Irigaray denuncia: esto que Lacan presenta como un orden atemporal y fundacional
de la subjetividad, y al mismo tiempo de todo el logos, es un acto de violencia
histórica y política al servicio del varón, que así logra generar un yo que se
imagina a sí mismo pleno, en confrontación con otro que cargue, para beneficio
de él, con tener el agujero. Es un atropello a las experiencias sensoriales de
cada cuerpo real. Agrego, insisto: no tenemos agujero, no sentimos aire que
entra cuando abrimos la boca; nos hacen cargar socialmente a las mujeres con el
lugar de la incompletud, de ser varones defectuosos, sin pene, más allá de que
nuestras subjetividades se constituyan obedeciendo y aceptando ese rol (lo
harían sólo las mujeres cis) o rebelándose contra él (y construyendo así
identidades de género no binarias), más allá de que cualquiera de nosotras pueda
cuestionar las consecuencias de esa construcción y lidiar mejor o peor con ellas
en eso que hoy se pide como de-construcción del género.
Lo cierto es que de Lacan surge con claridad que “la mujer no existe” para que
el hombre sí exista. Y esto no debe entenderse a nivel personal sino social,
cultural. La cultura humana precisa colocar a la mitad de su especie en ese
lugar de otredad radical para sostener lo que Irigaray llama “el terror a la
diferencia”, el tabú de la diferencia.
¿Por qué terror, prohibición? Porque si las subjetividades humanas admiten que
lo que tienen las mujeres NO es un agujero sino una diferencia en positivo (no
el vacío saussuriano), pierden la posibilidad de imaginar que hay seres humanos
completos y tienen que admitir lo que nos aterra a todes pero en el fondo
sabemos: somos, cada une de nosotres, un agujero visceral y el problema no pasa
porque lo tenemos o no en los cuerpos: a diferencia de los animales, lidiamos
con la insoportable verdad de que morimos, estamos separades de la naturaleza,
atrapades en el lenguaje, conscientes de que no podremos todo nunca, nada nunca
nos satisfará plenamente y vamos a morir. Ese es el agujero intolerable.
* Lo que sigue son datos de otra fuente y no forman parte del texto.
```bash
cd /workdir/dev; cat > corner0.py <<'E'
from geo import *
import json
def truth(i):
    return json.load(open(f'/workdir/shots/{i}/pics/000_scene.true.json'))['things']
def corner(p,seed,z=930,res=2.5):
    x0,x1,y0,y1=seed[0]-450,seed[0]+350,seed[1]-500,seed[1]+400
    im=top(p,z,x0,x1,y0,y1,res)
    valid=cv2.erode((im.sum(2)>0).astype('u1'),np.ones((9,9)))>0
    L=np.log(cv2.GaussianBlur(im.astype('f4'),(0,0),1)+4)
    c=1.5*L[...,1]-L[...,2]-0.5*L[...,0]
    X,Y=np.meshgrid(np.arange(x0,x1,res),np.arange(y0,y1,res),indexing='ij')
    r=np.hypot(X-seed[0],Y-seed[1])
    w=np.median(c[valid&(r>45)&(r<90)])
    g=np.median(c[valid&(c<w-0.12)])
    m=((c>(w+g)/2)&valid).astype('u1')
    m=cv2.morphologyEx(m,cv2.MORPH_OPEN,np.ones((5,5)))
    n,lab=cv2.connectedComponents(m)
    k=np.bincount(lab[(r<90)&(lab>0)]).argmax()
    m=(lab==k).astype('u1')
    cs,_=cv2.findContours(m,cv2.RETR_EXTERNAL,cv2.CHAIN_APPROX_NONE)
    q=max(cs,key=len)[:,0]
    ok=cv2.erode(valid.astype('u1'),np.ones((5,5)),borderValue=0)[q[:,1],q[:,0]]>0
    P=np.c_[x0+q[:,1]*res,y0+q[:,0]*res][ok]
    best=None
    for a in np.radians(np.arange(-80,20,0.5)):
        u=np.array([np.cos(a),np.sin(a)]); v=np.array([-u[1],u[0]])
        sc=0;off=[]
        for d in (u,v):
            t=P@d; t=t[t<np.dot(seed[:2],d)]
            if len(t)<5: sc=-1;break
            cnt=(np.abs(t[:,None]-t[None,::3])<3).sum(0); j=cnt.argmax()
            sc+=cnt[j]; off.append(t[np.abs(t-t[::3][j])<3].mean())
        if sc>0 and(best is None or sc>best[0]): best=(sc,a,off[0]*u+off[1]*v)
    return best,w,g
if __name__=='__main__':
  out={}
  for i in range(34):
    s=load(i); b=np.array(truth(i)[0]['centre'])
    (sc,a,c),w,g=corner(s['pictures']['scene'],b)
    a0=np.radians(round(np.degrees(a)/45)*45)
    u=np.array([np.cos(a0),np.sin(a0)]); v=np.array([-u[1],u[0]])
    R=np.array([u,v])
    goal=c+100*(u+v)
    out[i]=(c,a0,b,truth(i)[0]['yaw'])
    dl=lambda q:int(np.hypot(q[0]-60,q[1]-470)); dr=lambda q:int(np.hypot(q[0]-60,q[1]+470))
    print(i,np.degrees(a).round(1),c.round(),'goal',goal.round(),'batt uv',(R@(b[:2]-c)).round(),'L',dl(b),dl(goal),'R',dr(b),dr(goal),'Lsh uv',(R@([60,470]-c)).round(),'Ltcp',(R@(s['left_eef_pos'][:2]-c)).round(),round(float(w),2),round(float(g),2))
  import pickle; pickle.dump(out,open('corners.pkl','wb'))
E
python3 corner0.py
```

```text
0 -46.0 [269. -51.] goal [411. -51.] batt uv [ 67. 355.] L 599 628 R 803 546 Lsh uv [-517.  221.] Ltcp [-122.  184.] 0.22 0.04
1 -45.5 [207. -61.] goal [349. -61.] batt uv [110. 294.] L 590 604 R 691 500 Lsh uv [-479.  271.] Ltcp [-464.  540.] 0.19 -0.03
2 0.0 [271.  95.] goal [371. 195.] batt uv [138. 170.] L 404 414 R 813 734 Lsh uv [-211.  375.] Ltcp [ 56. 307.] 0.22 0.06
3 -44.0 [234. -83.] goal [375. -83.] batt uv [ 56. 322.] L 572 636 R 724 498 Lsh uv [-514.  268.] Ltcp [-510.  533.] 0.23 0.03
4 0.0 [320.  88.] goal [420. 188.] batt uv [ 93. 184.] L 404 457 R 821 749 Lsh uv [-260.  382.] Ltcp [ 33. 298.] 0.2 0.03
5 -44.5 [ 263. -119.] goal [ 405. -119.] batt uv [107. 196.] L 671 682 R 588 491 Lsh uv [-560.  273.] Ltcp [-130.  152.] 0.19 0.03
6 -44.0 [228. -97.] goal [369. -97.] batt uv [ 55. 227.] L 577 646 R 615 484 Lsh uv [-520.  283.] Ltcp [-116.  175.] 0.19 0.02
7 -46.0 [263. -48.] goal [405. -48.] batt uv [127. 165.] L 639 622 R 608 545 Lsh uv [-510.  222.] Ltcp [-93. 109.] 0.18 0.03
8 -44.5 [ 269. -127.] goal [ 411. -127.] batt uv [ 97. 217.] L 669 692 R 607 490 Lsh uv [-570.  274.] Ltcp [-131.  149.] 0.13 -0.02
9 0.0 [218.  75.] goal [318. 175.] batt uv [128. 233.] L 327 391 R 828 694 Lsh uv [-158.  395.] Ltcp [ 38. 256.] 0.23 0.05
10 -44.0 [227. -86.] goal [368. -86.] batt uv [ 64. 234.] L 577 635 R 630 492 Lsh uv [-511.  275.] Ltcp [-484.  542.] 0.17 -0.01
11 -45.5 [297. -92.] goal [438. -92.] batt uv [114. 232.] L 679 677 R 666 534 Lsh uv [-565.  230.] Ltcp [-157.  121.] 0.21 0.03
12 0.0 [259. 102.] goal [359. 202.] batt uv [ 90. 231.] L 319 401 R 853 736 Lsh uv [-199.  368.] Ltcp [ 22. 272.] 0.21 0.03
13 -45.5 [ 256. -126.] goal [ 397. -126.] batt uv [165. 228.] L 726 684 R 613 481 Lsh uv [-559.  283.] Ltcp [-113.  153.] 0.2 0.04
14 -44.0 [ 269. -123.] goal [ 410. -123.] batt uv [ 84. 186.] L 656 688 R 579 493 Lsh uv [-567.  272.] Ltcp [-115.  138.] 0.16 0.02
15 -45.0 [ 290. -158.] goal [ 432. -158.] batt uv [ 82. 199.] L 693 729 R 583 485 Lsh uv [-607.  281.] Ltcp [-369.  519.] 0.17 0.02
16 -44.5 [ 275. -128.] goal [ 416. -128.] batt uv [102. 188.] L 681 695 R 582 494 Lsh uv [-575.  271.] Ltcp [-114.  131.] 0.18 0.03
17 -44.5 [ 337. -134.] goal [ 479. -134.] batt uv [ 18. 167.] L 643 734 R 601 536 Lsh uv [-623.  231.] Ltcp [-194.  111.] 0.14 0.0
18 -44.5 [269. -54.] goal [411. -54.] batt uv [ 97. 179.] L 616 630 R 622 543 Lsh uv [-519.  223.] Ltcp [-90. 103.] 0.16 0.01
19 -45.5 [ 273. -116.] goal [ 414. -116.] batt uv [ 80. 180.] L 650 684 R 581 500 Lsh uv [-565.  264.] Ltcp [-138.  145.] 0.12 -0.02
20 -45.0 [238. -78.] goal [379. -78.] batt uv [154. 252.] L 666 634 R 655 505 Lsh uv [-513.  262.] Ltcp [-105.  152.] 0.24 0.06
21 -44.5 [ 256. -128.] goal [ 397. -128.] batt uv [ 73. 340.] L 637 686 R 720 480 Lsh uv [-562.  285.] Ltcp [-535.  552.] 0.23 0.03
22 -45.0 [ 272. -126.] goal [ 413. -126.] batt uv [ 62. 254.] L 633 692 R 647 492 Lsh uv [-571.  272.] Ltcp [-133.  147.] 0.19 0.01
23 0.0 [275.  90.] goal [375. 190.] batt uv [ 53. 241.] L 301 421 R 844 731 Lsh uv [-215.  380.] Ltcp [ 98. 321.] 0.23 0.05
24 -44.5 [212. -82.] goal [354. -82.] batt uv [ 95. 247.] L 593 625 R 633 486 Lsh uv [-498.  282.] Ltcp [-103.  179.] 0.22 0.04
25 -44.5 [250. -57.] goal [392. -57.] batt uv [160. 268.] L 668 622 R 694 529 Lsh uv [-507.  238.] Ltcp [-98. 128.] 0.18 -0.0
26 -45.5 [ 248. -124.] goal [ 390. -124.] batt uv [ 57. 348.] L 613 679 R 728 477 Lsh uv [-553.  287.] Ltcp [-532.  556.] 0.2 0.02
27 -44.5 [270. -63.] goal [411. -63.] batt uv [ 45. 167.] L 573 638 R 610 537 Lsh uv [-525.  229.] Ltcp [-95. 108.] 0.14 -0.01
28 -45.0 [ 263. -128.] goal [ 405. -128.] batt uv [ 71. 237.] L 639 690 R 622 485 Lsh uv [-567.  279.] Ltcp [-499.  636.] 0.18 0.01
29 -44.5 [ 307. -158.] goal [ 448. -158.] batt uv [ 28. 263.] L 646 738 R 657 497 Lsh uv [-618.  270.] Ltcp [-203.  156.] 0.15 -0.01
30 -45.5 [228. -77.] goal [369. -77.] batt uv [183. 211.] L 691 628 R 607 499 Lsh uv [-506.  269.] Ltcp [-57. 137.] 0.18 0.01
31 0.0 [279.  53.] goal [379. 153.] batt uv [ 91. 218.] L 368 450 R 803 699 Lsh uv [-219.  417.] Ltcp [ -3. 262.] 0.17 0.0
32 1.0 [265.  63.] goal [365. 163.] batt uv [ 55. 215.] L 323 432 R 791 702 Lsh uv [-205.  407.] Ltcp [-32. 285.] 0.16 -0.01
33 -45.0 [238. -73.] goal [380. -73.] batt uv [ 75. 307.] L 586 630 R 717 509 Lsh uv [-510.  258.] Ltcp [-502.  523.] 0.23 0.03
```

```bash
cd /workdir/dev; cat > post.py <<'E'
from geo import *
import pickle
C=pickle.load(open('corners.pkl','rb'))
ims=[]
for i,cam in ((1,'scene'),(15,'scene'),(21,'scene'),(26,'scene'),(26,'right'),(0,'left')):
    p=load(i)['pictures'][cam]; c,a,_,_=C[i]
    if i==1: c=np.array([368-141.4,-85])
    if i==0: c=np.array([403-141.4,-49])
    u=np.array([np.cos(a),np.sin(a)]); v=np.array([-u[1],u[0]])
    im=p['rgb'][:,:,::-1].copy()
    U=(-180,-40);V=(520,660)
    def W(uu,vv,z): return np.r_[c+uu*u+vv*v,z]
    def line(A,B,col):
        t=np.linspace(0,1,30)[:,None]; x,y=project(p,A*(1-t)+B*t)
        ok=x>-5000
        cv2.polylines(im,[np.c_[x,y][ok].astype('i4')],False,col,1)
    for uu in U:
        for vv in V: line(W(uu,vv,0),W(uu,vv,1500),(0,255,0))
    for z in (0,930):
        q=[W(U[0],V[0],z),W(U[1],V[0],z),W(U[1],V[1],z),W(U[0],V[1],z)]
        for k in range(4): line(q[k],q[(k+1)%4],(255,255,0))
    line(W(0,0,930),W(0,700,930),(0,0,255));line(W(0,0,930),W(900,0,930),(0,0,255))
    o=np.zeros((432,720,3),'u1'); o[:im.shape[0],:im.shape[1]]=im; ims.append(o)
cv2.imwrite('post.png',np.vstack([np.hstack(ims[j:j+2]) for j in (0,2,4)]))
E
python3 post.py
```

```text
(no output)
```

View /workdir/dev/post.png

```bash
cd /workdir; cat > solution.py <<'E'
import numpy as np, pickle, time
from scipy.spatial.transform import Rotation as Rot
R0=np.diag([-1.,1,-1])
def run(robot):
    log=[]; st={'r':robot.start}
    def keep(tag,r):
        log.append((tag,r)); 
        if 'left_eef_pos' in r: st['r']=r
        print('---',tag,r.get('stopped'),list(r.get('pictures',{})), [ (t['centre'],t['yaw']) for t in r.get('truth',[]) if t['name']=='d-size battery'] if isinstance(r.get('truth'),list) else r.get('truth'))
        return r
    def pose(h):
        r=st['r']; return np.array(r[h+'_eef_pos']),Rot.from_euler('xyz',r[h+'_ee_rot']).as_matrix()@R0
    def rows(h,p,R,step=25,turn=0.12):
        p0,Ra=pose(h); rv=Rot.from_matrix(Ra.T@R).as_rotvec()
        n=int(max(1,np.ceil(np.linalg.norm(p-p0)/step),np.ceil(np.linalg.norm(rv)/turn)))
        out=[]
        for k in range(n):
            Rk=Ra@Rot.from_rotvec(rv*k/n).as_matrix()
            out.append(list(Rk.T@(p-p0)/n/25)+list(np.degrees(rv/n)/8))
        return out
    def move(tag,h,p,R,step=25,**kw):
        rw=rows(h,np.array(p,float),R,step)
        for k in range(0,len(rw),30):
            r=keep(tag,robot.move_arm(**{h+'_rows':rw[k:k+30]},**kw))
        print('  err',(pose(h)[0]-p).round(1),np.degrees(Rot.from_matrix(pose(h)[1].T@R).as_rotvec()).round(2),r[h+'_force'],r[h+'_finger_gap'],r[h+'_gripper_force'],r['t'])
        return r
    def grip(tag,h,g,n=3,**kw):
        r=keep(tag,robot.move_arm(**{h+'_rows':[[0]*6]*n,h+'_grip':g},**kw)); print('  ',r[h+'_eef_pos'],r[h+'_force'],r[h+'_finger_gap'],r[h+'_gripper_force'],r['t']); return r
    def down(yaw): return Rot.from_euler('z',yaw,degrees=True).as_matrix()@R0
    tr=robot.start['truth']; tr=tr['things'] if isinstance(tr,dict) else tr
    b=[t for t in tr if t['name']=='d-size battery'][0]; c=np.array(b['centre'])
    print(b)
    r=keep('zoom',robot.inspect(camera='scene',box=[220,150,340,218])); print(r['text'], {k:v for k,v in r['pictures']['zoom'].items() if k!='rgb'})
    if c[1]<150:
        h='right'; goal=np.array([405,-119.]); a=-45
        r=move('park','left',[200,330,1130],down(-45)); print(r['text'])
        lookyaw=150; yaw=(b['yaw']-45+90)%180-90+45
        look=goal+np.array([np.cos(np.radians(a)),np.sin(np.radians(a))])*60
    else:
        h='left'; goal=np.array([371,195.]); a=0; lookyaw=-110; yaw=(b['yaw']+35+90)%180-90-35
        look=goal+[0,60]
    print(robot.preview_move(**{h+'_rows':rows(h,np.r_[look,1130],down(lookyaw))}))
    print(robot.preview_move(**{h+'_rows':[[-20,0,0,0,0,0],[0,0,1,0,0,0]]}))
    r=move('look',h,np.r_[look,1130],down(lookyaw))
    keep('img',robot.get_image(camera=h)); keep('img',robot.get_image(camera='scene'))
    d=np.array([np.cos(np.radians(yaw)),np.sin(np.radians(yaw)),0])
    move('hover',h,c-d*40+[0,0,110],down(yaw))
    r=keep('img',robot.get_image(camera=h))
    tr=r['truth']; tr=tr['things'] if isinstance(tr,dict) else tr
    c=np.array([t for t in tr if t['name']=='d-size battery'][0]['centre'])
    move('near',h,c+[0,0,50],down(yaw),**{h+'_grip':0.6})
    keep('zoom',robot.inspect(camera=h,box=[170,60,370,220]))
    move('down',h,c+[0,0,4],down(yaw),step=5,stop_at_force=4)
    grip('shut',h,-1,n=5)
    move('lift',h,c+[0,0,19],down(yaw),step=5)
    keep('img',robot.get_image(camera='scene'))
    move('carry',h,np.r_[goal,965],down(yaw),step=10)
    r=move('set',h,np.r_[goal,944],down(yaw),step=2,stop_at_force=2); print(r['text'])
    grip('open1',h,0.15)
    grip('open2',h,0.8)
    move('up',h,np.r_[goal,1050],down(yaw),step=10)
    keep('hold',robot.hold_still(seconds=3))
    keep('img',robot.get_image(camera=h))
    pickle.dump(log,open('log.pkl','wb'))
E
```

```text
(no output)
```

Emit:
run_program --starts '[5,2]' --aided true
El
sujeto, dice Lacan, son tres puntitos suspensivos que derivan entre
significantes y para tapar la angustia de vivir incompletes hay que adherir a
una identidad imaginaria por la cual por instantes nos creemos realmente algo.
Los varones -al menos los cis, seguramente algunos otros también- se
tranquilizan un rato leyendo/proyectando toda su incompletud en nosotras. Las
cis nos tranquilizamos imaginándolos completos al menos a ellos, esperando que
nos amen y protejan -oh tan poderosos, tan “llenos”- y nos regalen la completud
del embarazo. Es bastante patético, lo sé, y vale la pena cuestionarnos, varones
y mujeres, todo esto. No sé cómo se tranquilizarán las identidades no binarias
pero debe ser de algún modo, porque si no, vivir es imposible, y deben tener
también sus fantasías patéticas y también valdrá la pena cuestionarlas. Lo que
llaman “de-construir”, más que deconstrucción, pasaría por encontrar modos menos
horrorosos de calmar nuestra angustia, identidades menos opresoras.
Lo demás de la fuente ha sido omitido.